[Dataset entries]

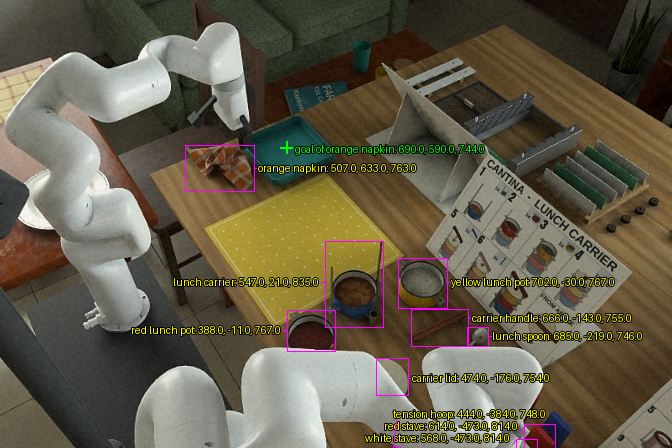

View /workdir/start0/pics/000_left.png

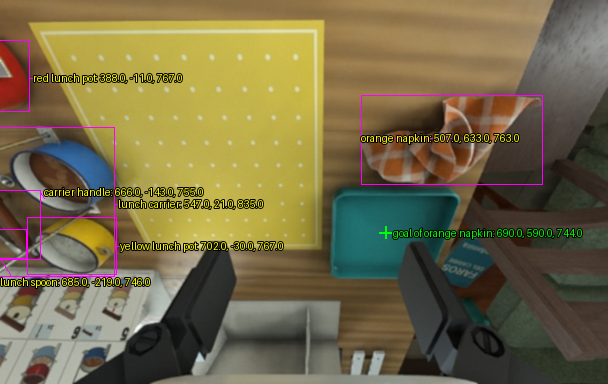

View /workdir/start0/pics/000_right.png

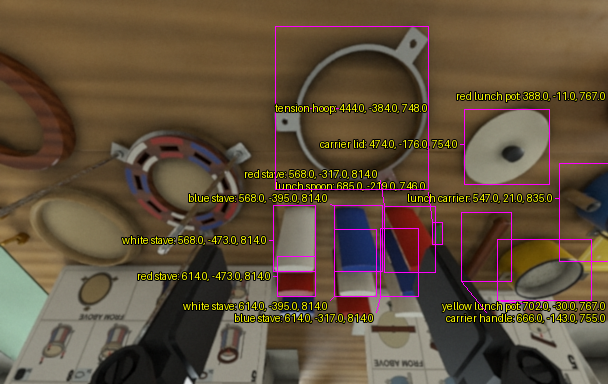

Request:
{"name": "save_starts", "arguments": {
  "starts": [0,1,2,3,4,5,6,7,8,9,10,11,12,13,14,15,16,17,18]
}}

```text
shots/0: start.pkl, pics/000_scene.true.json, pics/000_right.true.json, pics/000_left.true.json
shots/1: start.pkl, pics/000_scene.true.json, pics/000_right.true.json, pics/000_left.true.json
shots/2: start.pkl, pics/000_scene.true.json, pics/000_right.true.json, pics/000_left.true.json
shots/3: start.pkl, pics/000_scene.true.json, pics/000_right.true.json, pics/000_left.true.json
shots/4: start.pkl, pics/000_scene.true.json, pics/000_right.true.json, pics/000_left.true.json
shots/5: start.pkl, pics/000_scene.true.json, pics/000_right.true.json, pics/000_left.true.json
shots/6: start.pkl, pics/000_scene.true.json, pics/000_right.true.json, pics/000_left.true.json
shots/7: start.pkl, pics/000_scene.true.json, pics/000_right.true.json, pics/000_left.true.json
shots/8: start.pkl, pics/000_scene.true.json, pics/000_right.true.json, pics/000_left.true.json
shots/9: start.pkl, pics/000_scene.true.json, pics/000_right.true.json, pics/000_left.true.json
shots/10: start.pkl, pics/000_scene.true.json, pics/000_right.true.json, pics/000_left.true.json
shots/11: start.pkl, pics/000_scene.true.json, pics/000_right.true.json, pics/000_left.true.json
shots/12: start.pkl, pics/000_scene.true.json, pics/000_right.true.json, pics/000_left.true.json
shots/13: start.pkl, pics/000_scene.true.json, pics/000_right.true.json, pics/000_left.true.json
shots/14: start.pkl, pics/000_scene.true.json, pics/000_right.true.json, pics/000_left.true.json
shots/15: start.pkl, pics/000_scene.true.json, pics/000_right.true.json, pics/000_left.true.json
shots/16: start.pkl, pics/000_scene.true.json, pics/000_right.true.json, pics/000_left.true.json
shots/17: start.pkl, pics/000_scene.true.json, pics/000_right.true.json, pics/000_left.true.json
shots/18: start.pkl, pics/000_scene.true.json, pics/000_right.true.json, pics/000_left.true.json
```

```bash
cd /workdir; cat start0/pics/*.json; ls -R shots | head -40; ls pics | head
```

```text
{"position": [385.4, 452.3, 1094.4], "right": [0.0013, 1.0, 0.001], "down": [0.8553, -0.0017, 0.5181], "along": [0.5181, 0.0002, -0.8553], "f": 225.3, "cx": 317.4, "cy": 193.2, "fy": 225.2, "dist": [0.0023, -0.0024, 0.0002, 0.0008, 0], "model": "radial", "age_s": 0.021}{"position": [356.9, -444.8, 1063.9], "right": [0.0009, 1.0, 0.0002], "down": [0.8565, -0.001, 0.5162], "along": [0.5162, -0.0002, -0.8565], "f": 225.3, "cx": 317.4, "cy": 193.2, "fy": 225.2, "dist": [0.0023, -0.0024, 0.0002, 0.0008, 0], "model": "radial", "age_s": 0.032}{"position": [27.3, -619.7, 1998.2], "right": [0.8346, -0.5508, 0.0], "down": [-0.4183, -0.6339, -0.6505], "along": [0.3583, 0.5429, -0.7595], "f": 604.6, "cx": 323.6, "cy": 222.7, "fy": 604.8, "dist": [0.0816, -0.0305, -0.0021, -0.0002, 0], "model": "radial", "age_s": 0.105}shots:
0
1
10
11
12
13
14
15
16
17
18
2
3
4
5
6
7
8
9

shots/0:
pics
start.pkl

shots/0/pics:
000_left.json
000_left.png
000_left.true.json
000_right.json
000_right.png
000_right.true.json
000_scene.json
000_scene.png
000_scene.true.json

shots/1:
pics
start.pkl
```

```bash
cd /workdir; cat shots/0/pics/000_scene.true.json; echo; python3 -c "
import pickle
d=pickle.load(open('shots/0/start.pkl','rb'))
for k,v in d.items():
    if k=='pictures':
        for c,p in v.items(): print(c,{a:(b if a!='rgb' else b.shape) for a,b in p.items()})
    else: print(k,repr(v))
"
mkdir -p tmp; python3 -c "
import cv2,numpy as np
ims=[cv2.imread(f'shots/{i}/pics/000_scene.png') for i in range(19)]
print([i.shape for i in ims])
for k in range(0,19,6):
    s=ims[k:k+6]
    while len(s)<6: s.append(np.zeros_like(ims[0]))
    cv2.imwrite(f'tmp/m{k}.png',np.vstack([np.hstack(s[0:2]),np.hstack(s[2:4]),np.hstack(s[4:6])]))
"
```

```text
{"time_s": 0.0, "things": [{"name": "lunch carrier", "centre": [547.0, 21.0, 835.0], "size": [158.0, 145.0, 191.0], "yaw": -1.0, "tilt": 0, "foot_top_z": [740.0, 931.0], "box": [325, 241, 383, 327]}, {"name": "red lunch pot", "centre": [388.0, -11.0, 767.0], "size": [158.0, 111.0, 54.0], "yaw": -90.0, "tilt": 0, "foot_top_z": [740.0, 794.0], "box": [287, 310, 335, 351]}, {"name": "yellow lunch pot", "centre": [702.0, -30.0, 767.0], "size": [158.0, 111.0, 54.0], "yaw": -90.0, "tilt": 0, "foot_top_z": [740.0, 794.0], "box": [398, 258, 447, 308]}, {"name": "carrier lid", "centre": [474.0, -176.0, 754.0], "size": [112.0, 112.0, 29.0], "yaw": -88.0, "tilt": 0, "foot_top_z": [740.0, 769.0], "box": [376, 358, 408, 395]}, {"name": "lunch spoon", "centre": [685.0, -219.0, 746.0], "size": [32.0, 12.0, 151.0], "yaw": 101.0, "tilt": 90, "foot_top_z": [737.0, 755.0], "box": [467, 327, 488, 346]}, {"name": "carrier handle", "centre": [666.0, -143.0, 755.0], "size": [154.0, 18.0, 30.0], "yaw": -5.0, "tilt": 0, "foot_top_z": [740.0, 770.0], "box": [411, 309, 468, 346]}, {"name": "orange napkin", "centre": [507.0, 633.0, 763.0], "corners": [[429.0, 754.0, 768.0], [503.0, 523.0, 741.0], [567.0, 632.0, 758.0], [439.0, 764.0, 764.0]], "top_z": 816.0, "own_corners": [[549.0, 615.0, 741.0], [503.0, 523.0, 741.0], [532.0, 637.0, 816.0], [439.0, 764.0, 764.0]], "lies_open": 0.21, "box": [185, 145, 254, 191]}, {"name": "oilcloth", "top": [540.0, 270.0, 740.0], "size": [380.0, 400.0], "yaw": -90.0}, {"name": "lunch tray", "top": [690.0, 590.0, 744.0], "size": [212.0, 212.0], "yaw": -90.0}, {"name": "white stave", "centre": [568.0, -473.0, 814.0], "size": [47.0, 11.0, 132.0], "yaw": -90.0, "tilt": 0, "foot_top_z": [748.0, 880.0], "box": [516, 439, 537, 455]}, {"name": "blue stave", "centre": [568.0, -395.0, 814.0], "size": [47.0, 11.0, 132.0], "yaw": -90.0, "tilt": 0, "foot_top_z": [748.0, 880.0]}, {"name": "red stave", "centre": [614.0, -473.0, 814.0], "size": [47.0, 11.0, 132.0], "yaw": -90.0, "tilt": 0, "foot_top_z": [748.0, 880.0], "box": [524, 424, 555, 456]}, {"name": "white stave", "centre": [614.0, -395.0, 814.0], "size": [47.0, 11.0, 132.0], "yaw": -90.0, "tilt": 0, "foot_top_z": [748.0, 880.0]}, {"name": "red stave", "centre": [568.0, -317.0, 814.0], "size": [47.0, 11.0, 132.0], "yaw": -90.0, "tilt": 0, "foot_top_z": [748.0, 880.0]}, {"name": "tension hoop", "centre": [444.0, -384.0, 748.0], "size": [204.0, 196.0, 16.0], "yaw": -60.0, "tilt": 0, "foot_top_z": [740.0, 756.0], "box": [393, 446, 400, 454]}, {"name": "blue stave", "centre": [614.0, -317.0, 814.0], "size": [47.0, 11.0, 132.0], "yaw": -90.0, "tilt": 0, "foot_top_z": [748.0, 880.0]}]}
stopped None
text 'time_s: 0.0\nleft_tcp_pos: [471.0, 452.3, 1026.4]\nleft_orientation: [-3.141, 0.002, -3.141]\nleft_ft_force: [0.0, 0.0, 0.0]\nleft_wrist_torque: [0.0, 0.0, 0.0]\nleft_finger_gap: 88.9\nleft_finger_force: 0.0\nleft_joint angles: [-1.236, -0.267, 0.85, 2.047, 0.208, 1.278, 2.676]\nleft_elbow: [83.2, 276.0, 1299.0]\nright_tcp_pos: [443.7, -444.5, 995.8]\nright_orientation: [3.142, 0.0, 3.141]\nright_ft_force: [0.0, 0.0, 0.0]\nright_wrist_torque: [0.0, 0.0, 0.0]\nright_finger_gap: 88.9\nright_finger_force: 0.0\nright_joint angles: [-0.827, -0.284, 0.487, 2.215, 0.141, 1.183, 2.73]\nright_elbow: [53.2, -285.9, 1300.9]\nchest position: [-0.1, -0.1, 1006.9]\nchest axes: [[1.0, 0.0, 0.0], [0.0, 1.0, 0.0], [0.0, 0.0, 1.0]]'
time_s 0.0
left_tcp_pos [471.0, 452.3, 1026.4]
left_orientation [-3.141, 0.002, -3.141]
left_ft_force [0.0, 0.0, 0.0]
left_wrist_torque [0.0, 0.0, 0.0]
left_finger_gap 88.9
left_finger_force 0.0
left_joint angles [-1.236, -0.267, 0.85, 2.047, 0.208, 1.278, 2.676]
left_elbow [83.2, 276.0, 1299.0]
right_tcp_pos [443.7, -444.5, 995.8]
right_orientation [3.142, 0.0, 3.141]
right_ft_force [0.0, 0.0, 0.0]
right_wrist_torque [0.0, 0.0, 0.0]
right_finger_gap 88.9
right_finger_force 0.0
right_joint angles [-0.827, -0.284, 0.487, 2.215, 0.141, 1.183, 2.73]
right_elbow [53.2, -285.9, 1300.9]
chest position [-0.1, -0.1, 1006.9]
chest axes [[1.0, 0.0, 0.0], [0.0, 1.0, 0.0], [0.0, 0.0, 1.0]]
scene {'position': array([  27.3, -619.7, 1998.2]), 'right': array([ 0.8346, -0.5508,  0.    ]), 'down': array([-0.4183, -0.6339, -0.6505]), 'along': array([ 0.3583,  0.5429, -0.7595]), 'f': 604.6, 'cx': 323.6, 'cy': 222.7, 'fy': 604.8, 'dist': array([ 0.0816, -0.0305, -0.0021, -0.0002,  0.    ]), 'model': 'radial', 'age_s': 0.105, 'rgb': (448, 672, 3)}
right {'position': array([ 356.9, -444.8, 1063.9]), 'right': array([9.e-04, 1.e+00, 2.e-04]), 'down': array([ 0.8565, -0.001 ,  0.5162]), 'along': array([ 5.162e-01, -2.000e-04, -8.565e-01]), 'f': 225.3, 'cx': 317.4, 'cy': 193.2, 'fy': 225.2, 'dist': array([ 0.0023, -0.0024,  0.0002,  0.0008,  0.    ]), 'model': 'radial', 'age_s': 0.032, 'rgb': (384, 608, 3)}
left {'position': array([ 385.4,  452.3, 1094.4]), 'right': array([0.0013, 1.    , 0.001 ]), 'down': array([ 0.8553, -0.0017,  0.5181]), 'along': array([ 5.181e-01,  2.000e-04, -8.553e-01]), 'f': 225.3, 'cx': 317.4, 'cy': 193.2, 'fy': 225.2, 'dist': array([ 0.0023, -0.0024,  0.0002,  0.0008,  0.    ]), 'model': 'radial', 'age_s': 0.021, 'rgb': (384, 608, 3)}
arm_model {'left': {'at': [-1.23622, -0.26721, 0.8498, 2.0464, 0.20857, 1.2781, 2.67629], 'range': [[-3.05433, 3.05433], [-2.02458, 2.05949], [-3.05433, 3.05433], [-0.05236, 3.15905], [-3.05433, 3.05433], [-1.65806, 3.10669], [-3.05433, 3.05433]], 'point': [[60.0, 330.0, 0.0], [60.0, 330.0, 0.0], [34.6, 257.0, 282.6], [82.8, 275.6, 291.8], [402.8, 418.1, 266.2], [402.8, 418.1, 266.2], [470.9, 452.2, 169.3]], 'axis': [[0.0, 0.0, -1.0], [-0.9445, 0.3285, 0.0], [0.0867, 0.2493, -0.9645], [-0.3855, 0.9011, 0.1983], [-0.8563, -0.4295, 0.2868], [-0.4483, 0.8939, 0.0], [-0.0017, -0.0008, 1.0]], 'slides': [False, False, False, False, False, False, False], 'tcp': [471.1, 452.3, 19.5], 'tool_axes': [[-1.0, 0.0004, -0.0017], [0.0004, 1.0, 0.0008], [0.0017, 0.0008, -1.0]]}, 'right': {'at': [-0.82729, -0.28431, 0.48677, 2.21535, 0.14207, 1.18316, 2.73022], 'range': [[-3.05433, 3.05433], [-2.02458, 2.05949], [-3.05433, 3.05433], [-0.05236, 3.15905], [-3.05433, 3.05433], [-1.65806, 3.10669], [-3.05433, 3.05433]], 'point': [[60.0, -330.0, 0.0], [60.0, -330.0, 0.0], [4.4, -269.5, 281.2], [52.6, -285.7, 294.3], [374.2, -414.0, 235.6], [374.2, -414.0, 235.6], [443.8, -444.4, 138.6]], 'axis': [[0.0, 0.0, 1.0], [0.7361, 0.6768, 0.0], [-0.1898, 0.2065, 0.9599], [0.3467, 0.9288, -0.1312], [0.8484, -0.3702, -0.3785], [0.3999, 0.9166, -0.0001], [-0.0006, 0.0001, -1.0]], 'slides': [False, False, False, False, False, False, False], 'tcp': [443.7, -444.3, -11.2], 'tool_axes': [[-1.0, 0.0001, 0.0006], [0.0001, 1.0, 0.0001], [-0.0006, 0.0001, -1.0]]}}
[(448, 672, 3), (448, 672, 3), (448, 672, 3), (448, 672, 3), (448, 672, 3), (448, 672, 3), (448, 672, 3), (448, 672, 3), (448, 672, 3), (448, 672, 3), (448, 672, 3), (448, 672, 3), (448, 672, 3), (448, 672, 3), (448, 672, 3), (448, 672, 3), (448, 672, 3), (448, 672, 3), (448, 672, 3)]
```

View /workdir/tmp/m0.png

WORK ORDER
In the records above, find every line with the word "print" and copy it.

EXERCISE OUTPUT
        for c,p in v.items(): print(c,{a:(b if a!='rgb' else b.shape) for a,b in p.items()})
    else: print(k,repr(v))
print([i.shape for i in ims])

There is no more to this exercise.